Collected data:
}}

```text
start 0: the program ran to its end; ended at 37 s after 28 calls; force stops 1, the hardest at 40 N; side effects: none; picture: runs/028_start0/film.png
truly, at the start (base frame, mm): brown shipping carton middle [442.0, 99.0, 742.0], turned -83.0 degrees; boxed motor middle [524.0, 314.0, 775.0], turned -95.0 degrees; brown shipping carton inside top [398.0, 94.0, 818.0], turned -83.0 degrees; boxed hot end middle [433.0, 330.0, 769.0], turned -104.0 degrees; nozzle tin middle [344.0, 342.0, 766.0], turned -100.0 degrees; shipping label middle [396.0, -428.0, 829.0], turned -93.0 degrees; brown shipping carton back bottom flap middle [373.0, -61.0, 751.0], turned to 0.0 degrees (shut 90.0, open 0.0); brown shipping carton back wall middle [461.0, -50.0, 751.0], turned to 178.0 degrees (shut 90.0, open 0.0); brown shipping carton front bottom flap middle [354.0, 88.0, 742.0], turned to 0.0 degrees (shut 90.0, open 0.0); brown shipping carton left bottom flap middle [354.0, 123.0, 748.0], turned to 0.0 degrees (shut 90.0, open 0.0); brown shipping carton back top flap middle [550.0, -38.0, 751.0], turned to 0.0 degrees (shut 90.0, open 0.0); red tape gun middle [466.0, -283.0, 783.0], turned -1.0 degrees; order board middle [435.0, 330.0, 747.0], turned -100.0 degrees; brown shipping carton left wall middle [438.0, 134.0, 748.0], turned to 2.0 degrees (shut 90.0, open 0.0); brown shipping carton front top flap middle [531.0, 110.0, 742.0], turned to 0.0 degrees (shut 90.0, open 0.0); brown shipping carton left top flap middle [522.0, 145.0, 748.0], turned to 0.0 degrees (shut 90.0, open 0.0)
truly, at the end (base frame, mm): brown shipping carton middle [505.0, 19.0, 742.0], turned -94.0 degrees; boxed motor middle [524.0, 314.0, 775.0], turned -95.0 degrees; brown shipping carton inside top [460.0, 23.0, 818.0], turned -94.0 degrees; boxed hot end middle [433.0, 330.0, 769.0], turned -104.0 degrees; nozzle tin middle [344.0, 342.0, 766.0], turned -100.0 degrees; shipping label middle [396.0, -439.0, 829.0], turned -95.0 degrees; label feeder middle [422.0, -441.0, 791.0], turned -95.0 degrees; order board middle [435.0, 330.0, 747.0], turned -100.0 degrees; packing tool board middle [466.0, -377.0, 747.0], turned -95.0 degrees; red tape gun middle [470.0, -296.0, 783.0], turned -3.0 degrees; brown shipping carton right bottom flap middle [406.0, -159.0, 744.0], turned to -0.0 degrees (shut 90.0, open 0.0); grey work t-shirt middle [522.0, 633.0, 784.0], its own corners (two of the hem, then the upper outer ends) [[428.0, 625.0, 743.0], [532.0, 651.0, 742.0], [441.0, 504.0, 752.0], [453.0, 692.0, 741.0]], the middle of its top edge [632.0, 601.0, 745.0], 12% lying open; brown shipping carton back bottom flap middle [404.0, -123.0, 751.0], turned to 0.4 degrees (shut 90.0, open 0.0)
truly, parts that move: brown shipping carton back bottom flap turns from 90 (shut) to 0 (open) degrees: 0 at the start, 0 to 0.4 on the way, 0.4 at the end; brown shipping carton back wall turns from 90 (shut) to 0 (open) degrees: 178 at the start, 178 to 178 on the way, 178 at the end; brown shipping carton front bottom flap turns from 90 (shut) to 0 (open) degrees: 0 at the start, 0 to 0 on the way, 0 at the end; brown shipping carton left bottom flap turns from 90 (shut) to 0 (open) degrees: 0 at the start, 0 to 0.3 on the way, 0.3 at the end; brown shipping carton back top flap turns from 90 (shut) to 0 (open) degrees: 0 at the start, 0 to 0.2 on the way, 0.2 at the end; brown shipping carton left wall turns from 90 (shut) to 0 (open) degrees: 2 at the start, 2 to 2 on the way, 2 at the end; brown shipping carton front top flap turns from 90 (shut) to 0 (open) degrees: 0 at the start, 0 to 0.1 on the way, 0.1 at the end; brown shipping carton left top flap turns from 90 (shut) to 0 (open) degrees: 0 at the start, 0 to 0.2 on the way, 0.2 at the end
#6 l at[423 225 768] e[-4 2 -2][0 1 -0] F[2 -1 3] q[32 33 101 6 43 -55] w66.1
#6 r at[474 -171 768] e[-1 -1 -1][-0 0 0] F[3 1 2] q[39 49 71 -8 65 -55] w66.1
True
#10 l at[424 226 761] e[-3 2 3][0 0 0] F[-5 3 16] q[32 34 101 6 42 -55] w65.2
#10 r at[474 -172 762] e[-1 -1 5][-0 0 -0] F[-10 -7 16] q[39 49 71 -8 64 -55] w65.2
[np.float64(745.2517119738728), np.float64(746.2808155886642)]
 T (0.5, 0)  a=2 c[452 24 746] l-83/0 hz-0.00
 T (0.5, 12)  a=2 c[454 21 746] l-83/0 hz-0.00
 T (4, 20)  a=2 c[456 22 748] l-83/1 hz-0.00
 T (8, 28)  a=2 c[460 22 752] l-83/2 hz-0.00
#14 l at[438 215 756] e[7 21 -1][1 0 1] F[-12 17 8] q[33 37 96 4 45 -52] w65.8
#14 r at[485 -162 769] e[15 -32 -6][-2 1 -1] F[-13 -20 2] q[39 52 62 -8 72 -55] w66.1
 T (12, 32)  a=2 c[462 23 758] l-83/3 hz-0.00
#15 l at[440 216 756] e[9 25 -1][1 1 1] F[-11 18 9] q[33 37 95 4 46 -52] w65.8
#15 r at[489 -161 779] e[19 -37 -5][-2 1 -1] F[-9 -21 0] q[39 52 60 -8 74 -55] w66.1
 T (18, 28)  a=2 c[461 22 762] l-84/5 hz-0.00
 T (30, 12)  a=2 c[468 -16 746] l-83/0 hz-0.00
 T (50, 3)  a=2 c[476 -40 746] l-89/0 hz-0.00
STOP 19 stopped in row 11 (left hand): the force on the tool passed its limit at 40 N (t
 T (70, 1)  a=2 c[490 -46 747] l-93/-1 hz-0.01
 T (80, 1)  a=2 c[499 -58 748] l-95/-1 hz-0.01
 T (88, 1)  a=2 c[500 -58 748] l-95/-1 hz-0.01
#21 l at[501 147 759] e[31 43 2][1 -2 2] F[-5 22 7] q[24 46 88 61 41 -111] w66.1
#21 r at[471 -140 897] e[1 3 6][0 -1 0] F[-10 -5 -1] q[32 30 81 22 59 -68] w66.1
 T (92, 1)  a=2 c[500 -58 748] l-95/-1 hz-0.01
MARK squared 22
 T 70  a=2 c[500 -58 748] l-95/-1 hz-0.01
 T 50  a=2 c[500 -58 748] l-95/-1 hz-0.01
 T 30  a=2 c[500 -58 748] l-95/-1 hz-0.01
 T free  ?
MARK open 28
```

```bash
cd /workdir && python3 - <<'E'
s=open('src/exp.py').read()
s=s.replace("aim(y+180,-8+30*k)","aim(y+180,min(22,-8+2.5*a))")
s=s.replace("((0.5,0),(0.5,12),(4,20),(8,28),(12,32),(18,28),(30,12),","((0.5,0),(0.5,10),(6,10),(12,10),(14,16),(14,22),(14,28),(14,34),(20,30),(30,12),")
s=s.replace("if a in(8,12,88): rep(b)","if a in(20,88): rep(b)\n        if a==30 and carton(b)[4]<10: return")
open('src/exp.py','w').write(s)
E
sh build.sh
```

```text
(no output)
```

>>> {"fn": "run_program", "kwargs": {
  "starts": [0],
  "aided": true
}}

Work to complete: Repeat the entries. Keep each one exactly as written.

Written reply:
}}

```text
start 0: the program ran to its end; ended at 37 s after 28 calls; force stops 1, the hardest at 40 N; side effects: none; picture: runs/028_start0/film.png
truly, at the start (base frame, mm): brown shipping carton middle [442.0, 99.0, 742.0], turned -83.0 degrees; boxed motor middle [524.0, 314.0, 775.0], turned -95.0 degrees; brown shipping carton inside top [398.0, 94.0, 818.0], turned -83.0 degrees; boxed hot end middle [433.0, 330.0, 769.0], turned -104.0 degrees; nozzle tin middle [344.0, 342.0, 766.0], turned -100.0 degrees; shipping label middle [396.0, -428.0, 829.0], turned -93.0 degrees; brown shipping carton back bottom flap middle [373.0, -61.0, 751.0], turned to 0.0 degrees (shut 90.0, open 0.0); brown shipping carton back wall middle [461.0, -50.0, 751.0], turned to 178.0 degrees (shut 90.0, open 0.0); brown shipping carton front bottom flap middle [354.0, 88.0, 742.0], turned to 0.0 degrees (shut 90.0, open 0.0); brown shipping carton left bottom flap middle [354.0, 123.0, 748.0], turned to 0.0 degrees (shut 90.0, open 0.0); brown shipping carton back top flap middle [550.0, -38.0, 751.0], turned to 0.0 degrees (shut 90.0, open 0.0); red tape gun middle [466.0, -283.0, 783.0], turned -1.0 degrees; order board middle [435.0, 330.0, 747.0], turned -100.0 degrees; brown shipping carton left wall middle [438.0, 134.0, 748.0], turned to 2.0 degrees (shut 90.0, open 0.0); brown shipping carton front top flap middle [531.0, 110.0, 742.0], turned to 0.0 degrees (shut 90.0, open 0.0); brown shipping carton left top flap middle [522.0, 145.0, 748.0], turned to 0.0 degrees (shut 90.0, open 0.0)
truly, at the end (base frame, mm): brown shipping carton middle [505.0, 19.0, 742.0], turned -94.0 degrees; boxed motor middle [524.0, 314.0, 775.0], turned -95.0 degrees; brown shipping carton inside top [460.0, 23.0, 818.0], turned -94.0 degrees; boxed hot end middle [433.0, 330.0, 769.0], turned -104.0 degrees; nozzle tin middle [344.0, 342.0, 766.0], turned -100.0 degrees; shipping label middle [396.0, -439.0, 829.0], turned -95.0 degrees; label feeder middle [422.0, -441.0, 791.0], turned -95.0 degrees; order board middle [435.0, 330.0, 747.0], turned -100.0 degrees; packing tool board middle [466.0, -377.0, 747.0], turned -95.0 degrees; red tape gun middle [470.0, -296.0, 783.0], turned -3.0 degrees; brown shipping carton right bottom flap middle [406.0, -159.0, 744.0], turned to -0.0 degrees (shut 90.0, open 0.0); grey work t-shirt middle [522.0, 633.0, 784.0], its own corners (two of the hem, then the upper outer ends) [[428.0, 625.0, 743.0], [532.0, 651.0, 742.0], [441.0, 504.0, 752.0], [453.0, 692.0, 741.0]], the middle of its top edge [632.0, 601.0, 745.0], 12% lying open; brown shipping carton back bottom flap middle [404.0, -123.0, 751.0], turned to 0.4 degrees (shut 90.0, open 0.0)
truly, parts that move: brown shipping carton back bottom flap turns from 90 (shut) to 0 (open) degrees: 0 at the start, 0 to 0.4 on the way, 0.4 at the end; brown shipping carton back wall turns from 90 (shut) to 0 (open) degrees: 178 at the start, 178 to 178 on the way, 178 at the end; brown shipping carton front bottom flap turns from 90 (shut) to 0 (open) degrees: 0 at the start, 0 to 0 on the way, 0 at the end; brown shipping carton left bottom flap turns from 90 (shut) to 0 (open) degrees: 0 at the start, 0 to 0.3 on the way, 0.3 at the end; brown shipping carton back top flap turns from 90 (shut) to 0 (open) degrees: 0 at the start, 0 to 0.2 on the way, 0.2 at the end; brown shipping carton left wall turns from 90 (shut) to 0 (open) degrees: 2 at the start, 2 to 2 on the way, 2 at the end; brown shipping carton front top flap turns from 90 (shut) to 0 (open) degrees: 0 at the start, 0 to 0.1 on the way, 0.1 at the end; brown shipping carton left top flap turns from 90 (shut) to 0 (open) degrees: 0 at the start, 0 to 0.2 on the way, 0.2 at the end
#6 l at[423 225 768] e[-4 2 -2][0 1 -0] F[2 -1 3] q[32 33 101 6 43 -55] w66.1
#6 r at[474 -171 768] e[-1 -1 -1][-0 0 0] F[3 1 2] q[39 49 71 -8 65 -55] w66.1
True
#10 l at[424 226 761] e[-3 2 3][0 0 0] F[-5 3 16] q[32 34 101 6 42 -55] w65.2
#10 r at[474 -172 762] e[-1 -1 5][-0 0 -0] F[-10 -7 16] q[39 49 71 -8 64 -55] w65.2
[np.float64(745.2517119738728), np.float64(746.2808155886642)]
 T (0.5, 0)  a=2 c[452 24 746] l-83/0 hz-0.00
 T (0.5, 12)  a=2 c[454 21 746] l-83/0 hz-0.00
 T (4, 20)  a=2 c[456 22 748] l-83/1 hz-0.00
 T (8, 28)  a=2 c[460 22 752] l-83/2 hz-0.00
#14 l at[438 215 756] e[7 21 -1][1 0 1] F[-12 17 8] q[33 37 96 4 45 -52] w65.8
#14 r at[485 -162 769] e[15 -32 -6][-2 1 -1] F[-13 -20 2] q[39 52 62 -8 72 -55] w66.1
 T (12, 32)  a=2 c[462 23 758] l-83/3 hz-0.00
#15 l at[440 216 756] e[9 25 -1][1 1 1] F[-11 18 9] q[33 37 95 4 46 -52] w65.8
#15 r at[489 -161 779] e[19 -37 -5][-2 1 -1] F[-9 -21 0] q[39 52 60 -8 74 -55] w66.1
 T (18, 28)  a=2 c[461 22 762] l-84/5 hz-0.00
 T (30, 12)  a=2 c[468 -16 746] l-83/0 hz-0.00
 T (50, 3)  a=2 c[476 -40 746] l-89/0 hz-0.00
STOP 19 stopped in row 11 (left hand): the force on the tool passed its limit at 40 N (t
 T (70, 1)  a=2 c[490 -46 747] l-93/-1 hz-0.01
 T (80, 1)  a=2 c[499 -58 748] l-95/-1 hz-0.01
 T (88, 1)  a=2 c[500 -58 748] l-95/-1 hz-0.01
#21 l at[501 147 759] e[31 43 2][1 -2 2] F[-5 22 7] q[24 46 88 61 41 -111] w66.1
#21 r at[471 -140 897] e[1 3 6][0 -1 0] F[-10 -5 -1] q[32 30 81 22 59 -68] w66.1
 T (92, 1)  a=2 c[500 -58 748] l-95/-1 hz-0.01
MARK squared 22
 T 70  a=2 c[500 -58 748] l-95/-1 hz-0.01
 T 50  a=2 c[500 -58 748] l-95/-1 hz-0.01
 T 30  a=2 c[500 -58 748] l-95/-1 hz-0.01
 T free  ?
MARK open 28
```

```bash
cd /workdir && python3 - <<'E'
s=open('src/exp.py').read()
s=s.replace("aim(y+180,-8+30*k)","aim(y+180,min(22,-8+2.5*a))")
s=s.replace("((0.5,0),(0.5,12),(4,20),(8,28),(12,32),(18,28),(30,12),","((0.5,0),(0.5,10),(6,10),(12,10),(14,16),(14,22),(14,28),(14,34),(20,30),(30,12),")
s=s.replace("if a in(8,12,88): rep(b)","if a in(20,88): rep(b)\n        if a==30 and carton(b)[4]<10: return")
open('src/exp.py','w').write(s)
E
sh build.sh
```

```text
(no output)
```

>>> {"fn": "run_program", "kwargs": {
  "starts": [0],
  "aided": true
}}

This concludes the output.